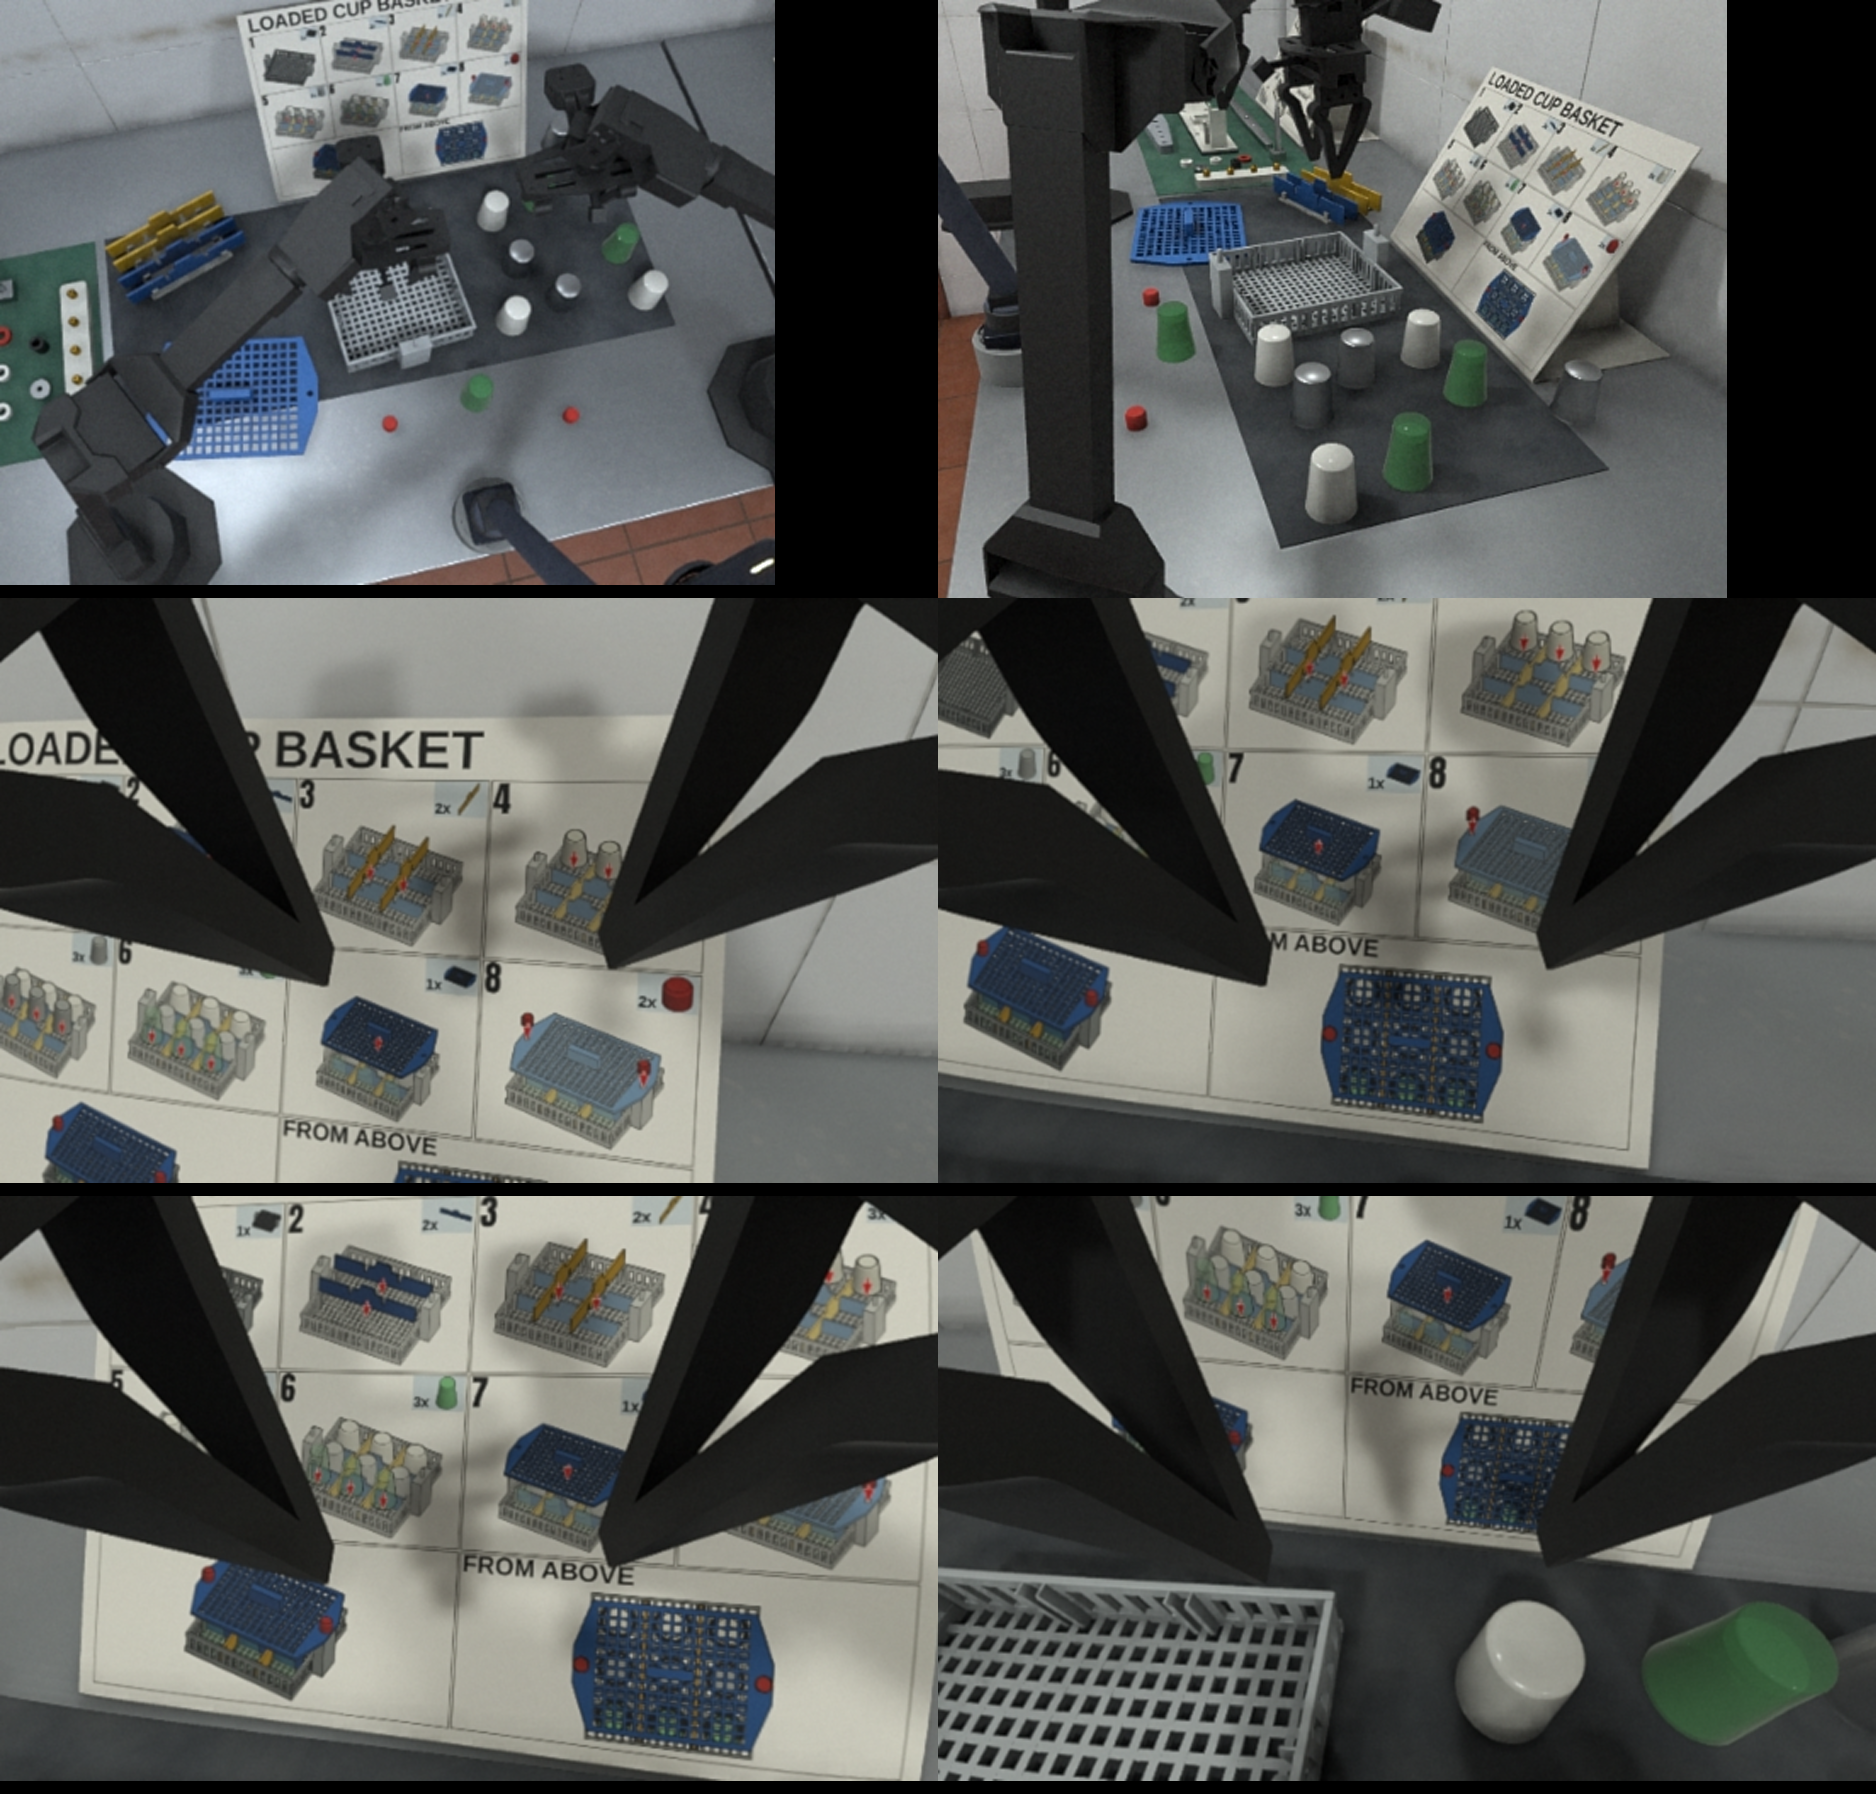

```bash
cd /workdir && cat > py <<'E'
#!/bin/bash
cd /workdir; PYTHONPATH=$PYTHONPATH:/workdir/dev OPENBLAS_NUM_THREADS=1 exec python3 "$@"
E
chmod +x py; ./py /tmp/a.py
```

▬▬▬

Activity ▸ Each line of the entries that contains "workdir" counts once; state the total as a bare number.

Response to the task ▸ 2